This is one of my favorite stir fry dishes. This dish was inspired by my Aunt Lydia. She makes it the best! Using hoisin sauce as the key ingredient here, this dish is full of flavor when cooked with beef or chicken. If you haven’t already tried hoisin sauce, then think of it as a Chinese style barbeque soy sauce.

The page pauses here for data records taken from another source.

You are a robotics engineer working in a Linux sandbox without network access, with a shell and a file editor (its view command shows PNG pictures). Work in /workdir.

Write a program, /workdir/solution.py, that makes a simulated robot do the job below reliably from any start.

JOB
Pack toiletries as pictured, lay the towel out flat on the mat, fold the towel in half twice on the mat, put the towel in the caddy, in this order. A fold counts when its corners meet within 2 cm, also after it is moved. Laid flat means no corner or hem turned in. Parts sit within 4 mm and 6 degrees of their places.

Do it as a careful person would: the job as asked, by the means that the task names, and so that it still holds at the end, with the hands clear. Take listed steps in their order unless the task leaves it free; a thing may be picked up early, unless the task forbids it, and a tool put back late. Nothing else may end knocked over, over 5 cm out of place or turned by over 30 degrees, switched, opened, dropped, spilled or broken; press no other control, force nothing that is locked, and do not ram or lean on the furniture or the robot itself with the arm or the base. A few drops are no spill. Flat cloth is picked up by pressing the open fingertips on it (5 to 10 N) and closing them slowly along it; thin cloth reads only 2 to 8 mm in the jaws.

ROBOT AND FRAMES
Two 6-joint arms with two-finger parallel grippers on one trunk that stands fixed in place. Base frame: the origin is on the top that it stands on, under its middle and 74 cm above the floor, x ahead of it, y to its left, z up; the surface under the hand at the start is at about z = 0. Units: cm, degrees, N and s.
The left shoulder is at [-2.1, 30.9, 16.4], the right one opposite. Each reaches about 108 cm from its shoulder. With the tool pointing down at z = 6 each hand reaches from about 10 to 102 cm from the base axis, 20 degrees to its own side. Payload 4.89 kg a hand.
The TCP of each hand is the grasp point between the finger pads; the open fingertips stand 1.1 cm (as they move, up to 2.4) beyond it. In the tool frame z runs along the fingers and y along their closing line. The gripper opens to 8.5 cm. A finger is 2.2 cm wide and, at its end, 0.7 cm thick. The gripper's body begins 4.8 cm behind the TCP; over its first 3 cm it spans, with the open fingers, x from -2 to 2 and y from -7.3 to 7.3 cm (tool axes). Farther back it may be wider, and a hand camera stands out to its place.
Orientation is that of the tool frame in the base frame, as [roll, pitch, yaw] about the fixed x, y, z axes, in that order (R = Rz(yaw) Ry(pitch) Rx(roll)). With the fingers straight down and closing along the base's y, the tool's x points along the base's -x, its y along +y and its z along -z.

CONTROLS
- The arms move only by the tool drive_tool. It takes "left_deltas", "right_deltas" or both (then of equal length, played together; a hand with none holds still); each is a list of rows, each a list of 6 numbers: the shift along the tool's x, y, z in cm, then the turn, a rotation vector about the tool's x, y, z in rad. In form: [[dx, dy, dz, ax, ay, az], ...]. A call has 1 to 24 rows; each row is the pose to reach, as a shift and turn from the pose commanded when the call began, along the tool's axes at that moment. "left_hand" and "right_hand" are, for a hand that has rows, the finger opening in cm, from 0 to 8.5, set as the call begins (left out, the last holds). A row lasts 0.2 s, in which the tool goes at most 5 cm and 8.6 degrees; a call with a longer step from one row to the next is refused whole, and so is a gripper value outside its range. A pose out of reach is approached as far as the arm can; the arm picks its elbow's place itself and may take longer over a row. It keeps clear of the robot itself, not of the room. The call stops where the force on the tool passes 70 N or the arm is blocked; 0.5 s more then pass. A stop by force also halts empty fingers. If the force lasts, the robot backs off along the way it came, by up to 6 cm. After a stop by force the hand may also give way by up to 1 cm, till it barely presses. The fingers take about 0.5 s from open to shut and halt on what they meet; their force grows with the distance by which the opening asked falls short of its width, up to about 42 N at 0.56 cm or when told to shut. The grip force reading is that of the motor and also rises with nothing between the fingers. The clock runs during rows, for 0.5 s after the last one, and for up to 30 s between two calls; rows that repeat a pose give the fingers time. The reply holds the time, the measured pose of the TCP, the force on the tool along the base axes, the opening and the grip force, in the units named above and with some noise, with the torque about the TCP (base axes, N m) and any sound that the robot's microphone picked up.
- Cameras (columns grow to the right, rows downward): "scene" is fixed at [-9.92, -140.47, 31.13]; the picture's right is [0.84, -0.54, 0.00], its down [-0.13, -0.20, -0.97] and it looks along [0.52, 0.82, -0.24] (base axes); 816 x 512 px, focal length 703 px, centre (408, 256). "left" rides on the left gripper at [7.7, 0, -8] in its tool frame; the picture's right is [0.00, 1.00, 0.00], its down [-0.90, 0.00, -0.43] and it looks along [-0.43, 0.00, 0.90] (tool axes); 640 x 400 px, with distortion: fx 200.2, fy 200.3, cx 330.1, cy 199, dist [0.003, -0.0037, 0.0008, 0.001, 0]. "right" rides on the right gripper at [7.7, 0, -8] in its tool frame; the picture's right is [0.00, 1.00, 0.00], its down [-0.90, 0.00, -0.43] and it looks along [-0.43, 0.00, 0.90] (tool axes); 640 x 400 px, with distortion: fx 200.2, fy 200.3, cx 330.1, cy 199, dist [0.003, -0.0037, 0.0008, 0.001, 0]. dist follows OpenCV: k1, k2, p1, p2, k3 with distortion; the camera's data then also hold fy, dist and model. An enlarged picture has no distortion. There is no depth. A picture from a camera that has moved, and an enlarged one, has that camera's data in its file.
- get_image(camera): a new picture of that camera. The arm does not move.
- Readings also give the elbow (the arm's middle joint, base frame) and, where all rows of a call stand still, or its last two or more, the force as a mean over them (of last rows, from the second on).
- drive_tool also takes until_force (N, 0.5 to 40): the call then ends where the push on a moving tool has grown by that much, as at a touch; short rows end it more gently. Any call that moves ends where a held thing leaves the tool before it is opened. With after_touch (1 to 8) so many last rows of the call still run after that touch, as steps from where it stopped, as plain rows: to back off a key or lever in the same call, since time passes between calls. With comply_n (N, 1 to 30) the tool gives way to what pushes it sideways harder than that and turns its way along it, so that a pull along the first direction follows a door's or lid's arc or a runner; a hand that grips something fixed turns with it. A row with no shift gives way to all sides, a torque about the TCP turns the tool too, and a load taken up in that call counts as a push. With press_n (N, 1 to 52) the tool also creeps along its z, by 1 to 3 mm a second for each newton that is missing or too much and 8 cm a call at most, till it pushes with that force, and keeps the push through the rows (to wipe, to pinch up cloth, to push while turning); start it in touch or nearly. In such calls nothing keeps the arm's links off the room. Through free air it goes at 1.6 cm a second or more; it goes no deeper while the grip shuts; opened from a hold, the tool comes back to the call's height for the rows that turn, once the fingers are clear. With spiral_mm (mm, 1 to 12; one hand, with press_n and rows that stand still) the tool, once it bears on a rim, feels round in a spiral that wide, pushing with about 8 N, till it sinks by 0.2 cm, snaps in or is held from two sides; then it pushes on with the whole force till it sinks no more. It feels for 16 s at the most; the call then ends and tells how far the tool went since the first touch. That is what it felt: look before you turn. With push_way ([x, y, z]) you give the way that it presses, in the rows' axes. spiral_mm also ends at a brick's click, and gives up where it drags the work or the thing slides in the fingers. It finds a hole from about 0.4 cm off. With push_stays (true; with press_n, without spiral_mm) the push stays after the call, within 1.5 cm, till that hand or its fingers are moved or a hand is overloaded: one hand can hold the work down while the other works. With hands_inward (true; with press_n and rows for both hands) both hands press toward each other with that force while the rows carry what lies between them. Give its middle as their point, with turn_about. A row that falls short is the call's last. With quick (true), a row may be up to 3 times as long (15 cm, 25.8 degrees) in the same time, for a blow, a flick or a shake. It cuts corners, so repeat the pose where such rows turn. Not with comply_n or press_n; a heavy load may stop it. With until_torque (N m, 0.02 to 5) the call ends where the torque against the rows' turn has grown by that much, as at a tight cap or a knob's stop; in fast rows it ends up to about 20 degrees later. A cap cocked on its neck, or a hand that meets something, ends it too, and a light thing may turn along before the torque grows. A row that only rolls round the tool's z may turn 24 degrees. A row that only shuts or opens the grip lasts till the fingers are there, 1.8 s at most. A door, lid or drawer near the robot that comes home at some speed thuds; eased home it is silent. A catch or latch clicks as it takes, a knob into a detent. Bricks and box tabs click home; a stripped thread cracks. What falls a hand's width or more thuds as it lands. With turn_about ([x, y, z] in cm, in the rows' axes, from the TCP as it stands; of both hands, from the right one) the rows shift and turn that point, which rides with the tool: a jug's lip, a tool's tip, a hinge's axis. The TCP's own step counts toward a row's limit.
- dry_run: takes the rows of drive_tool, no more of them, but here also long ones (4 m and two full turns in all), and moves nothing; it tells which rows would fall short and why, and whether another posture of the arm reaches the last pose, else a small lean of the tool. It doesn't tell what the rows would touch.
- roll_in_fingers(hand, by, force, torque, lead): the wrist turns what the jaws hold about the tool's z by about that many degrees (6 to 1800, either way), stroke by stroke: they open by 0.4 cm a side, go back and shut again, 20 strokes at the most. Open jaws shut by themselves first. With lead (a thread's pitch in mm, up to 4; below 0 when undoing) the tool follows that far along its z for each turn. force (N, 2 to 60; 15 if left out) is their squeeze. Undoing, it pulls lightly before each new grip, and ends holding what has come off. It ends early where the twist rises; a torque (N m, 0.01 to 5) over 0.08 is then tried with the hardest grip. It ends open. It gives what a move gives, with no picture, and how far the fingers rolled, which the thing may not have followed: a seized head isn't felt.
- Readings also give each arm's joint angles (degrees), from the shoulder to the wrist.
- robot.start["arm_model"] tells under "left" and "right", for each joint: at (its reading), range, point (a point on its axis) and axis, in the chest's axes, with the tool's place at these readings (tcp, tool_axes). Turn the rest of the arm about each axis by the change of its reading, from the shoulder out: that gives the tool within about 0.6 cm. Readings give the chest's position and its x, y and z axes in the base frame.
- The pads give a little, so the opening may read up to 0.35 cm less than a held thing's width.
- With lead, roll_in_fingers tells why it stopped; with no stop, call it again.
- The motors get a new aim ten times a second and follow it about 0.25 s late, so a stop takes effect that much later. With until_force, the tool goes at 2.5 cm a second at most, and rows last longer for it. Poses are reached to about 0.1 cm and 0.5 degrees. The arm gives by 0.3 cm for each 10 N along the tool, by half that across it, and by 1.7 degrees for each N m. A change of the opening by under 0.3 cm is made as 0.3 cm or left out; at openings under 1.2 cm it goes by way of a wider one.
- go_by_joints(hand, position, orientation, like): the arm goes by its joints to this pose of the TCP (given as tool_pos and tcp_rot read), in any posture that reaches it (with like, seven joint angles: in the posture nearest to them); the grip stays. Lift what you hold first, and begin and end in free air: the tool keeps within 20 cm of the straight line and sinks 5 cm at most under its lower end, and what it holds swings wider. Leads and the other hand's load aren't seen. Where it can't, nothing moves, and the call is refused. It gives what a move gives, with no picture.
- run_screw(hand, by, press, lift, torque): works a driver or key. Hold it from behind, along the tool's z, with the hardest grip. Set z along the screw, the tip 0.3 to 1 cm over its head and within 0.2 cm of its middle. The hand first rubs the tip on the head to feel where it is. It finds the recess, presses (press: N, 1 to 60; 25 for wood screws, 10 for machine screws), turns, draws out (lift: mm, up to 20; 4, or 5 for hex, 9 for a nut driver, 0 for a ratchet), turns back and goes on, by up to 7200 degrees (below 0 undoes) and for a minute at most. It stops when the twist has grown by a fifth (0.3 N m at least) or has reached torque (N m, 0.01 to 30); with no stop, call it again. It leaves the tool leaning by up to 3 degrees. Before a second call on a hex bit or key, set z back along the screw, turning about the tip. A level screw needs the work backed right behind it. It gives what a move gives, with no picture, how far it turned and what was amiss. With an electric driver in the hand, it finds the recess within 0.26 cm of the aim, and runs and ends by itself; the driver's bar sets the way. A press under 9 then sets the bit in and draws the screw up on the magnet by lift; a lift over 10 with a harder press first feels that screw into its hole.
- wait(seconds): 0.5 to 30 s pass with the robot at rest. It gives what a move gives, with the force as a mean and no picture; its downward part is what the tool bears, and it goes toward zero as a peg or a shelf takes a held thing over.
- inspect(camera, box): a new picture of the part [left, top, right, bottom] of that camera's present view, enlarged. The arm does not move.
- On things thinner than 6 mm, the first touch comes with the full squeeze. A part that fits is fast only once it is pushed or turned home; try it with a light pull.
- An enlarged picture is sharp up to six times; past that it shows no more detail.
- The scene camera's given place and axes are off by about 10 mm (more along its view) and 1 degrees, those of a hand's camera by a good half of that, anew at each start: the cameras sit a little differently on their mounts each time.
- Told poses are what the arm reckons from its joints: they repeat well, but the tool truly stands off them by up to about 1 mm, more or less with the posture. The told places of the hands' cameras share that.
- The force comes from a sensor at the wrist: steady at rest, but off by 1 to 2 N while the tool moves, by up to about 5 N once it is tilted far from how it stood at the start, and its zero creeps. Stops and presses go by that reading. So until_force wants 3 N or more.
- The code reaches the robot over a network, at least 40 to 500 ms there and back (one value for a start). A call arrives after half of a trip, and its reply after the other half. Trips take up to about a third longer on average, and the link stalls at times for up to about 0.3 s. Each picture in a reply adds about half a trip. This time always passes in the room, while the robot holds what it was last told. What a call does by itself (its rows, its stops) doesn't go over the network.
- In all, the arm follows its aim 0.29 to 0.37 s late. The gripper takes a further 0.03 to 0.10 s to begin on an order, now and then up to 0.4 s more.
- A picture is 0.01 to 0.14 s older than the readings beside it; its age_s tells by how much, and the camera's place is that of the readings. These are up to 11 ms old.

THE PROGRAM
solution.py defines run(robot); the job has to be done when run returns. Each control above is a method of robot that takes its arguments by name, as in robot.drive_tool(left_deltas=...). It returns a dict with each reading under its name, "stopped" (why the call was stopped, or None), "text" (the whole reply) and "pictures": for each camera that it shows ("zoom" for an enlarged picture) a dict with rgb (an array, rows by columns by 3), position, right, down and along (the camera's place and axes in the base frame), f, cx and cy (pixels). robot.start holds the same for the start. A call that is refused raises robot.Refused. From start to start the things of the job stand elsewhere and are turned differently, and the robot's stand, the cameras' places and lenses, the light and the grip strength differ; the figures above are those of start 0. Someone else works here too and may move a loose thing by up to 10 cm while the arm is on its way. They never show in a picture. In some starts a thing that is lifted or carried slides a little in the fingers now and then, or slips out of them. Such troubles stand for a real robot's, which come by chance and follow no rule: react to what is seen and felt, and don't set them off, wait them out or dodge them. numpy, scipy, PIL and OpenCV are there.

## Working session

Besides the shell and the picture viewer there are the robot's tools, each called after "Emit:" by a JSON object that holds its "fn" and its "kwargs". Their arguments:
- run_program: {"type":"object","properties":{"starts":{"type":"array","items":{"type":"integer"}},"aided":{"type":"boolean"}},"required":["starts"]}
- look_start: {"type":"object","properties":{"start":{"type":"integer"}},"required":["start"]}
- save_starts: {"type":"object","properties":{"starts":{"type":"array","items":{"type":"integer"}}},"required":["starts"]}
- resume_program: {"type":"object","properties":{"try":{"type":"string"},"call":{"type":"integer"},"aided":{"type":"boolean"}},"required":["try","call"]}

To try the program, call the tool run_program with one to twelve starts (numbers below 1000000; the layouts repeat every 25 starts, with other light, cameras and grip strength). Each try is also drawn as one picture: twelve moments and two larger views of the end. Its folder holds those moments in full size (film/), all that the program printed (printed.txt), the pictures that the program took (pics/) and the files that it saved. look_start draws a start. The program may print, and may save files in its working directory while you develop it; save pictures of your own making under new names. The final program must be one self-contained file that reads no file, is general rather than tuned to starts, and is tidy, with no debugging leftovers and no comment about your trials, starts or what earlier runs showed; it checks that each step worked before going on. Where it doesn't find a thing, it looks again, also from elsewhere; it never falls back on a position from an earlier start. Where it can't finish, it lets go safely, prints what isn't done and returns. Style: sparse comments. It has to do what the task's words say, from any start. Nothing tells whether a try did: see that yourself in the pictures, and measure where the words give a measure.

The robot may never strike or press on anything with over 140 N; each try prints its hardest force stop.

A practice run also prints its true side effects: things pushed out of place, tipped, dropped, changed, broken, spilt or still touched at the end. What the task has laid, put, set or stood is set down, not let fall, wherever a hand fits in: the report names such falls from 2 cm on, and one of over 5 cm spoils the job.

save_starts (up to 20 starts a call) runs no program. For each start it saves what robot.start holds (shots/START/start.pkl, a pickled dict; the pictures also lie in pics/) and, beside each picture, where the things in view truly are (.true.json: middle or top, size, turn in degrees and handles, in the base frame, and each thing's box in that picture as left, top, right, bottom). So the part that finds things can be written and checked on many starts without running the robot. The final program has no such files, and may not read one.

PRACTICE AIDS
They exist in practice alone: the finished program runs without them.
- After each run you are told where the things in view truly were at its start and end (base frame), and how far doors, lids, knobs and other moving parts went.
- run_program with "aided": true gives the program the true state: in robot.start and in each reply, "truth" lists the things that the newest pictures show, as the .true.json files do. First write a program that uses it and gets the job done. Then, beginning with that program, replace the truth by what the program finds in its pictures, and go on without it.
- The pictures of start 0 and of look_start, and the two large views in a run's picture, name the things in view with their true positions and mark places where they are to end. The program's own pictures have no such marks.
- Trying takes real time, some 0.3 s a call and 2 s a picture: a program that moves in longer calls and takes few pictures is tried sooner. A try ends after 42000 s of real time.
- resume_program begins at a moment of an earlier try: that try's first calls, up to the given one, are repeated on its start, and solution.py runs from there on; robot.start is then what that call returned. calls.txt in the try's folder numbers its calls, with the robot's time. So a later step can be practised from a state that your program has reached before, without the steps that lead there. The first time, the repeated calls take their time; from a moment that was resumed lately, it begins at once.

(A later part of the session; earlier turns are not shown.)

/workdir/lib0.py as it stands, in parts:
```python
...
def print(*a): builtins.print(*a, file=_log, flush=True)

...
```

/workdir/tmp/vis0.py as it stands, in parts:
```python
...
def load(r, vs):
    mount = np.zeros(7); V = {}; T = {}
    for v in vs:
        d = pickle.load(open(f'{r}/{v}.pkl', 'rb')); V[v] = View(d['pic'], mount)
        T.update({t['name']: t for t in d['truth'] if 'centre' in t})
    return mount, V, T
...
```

It is absolutely lovely!

Here I made my stir fry dish, it is super easy with just a few ingredients that you probably already have sitting in your fridge.

If you’re thinking of trying this, then please snap some photos and share it with us.

Have a great weekend.

Stir Fried Beef with Hoisin Sauce

1 lbs flank steak, slice into thin strips. (or into chunks) don’t forget to slice it across the grain.
2 whole carrots, you can shred it or cut into strips.
1 small onion, sliced
1 tbs fresh ginger, sliced
1 clove garlic, minced

Vegetable oil for stir fry
1/4 cup of water

Marinate
4 tbs hoisin sauce
1 tsp black pepper
1 tbs shaoxing cooking wine or dry sherry
1 tbs cornstarch
Pinch of salt.

Combine all together and marinate the sliced beef and allow to rest for 30 minutes.

When the beef has done marinating, heat your wok or use a non stick pan and add about a tablespoon of oil. Once the oil is heated, drop in the sliced onion, ginger and garlic and stir it up till it’s all nice and  fragrant. Now, add in the carrots and stir fry briefly for a minute and then remove it from the pan.

Then add in 2 tablespoon of oil to the same pan or work and start frying up the marinated beef. Cook the beef until it changes color and the sides are nicely brown. Now, add the carrots, onion and ginger back to the pan with the meat and continue to stir fry a minute. Add in the ¼ cup water and allow the sauce to come to a boil and stir it till it thickens. You may add in a pinch of sugar at this point if you want. Just to balance out the saltiness of the sauce.

Serve this up with a bowl of steam or fried rice and enjoy!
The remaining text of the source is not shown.